I take this time, to reflect not of the road ahead of me one possibly littered with IEDs, VBIEDs, snipers, and untold as of yet unseen dangers. I take this time to offer my renewed faith, not in our cause here, but of my faith in my love for the most wonderful woman I have ever known. My best friend, my truest love, my wife.
This day four years ago, we had our first date. Looking back it wasn't much, some awkward conversation, a couple of tacos, and to me not a premonition but a determination to spend the rest of my life with this wonderfully shy, and beautiful woman. I was certain nearly from the beginning when I first laid eyes on this woman, who I now call "my angel" that it was to be her. It seems that almost every important hallmark in our relationship thus far save for our wedding I have been away. We were married two years ago in November. On her 30th birthday I was at Officer Candidate School. Our first anniversary I was away, preparing to be here. On this date which marks the fourth year of our time together I am away. I'll miss her birthday again this year, and our second anniversary I'll be 10,000 miles away from the one person who means more to me than my own life. I never really understood what love truly is until I met her. These last few days have been emotionally trying, we have had to endure heart breaking disappointment and intense emotional assaults; and have had to do so so far apart. Words over the telephone and emails of support are a sorry substitute for being able to hold my angel. My hands shake as I write this, because my heart is heavy with longing on this day. I know my duty and continue to discharge said duty, but today my heart just isn't in it.
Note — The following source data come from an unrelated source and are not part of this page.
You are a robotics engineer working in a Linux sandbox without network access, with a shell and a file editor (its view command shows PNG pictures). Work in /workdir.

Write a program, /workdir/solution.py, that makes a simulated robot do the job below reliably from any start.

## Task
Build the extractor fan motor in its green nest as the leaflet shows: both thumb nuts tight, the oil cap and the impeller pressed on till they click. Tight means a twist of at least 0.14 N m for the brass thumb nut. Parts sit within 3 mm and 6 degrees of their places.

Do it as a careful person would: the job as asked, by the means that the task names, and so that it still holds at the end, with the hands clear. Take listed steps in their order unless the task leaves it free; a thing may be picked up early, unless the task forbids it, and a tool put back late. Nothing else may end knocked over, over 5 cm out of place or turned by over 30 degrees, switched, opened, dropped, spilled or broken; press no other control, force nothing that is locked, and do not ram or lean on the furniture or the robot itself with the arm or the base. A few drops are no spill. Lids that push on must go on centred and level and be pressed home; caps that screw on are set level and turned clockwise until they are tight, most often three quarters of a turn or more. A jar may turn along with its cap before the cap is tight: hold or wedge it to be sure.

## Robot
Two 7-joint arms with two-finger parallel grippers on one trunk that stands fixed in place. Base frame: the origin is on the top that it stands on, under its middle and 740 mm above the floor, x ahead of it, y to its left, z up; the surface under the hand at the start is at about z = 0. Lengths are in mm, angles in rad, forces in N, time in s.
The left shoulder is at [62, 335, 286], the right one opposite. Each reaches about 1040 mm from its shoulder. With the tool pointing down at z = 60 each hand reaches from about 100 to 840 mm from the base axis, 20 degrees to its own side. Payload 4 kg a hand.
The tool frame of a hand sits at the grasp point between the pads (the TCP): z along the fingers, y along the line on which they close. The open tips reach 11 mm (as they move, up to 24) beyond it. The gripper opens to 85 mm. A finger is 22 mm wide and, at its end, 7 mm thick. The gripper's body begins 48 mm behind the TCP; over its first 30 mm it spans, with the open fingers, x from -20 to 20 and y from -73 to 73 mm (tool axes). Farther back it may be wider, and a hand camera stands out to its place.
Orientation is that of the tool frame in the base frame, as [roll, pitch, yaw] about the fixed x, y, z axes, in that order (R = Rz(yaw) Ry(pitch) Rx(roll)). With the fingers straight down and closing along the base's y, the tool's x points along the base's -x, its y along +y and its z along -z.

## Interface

6 months two days, and 16 hours this minute and I'll be closer to home. about 9.5 thousand miles to be exact. So much time to make up, when I get back, so much to do. An entire year will be missing from my marriage, and I don't know how to get that back. There will be challenges aside from having to get to know each other all over again. There is significant resistance from family to our relationship, that must be overcome. A campaign to run, moving into a new home, and rebuilding a life that was put on hold. Not just mine, not just hers but "ours" as a couple. There was a movie that I saw as a child called "The Best Years of Our Lives" about soldiers returning from WWII, and the challenges they faced upon return. I remember a quote that has always stuck with me, a husband said of his wife; "I have had to fall in love with my wife all over again."
This war has offered me communication that was undreamed of in the 1940's, so I get to hear her voice almost daily, I get to read her words nearly daily, I get to see her face in near real time weekly. It has been two and a half months since I saw her last. It will be 6 months two days, and 16 hours this minute and about 9.5 thousand miles until I get to hold her again and start making up for lost time. I can't say with certainty I understand everything about Iraq. But what I do know is that everyday I survive this war is a day closer to home, and the woman I love. Every single day here is a fight, and we are very much in a war. At the end of this all I'll be able to say is "I was there." At the end of this, when I look into my wife's eyes she won't care about the war, the insurgency, or the United States Army. All that will matter is we are again together and after a year, we are again whole.
Happy anniversary angel, I will do everything I can to return to you...I love you endlessly.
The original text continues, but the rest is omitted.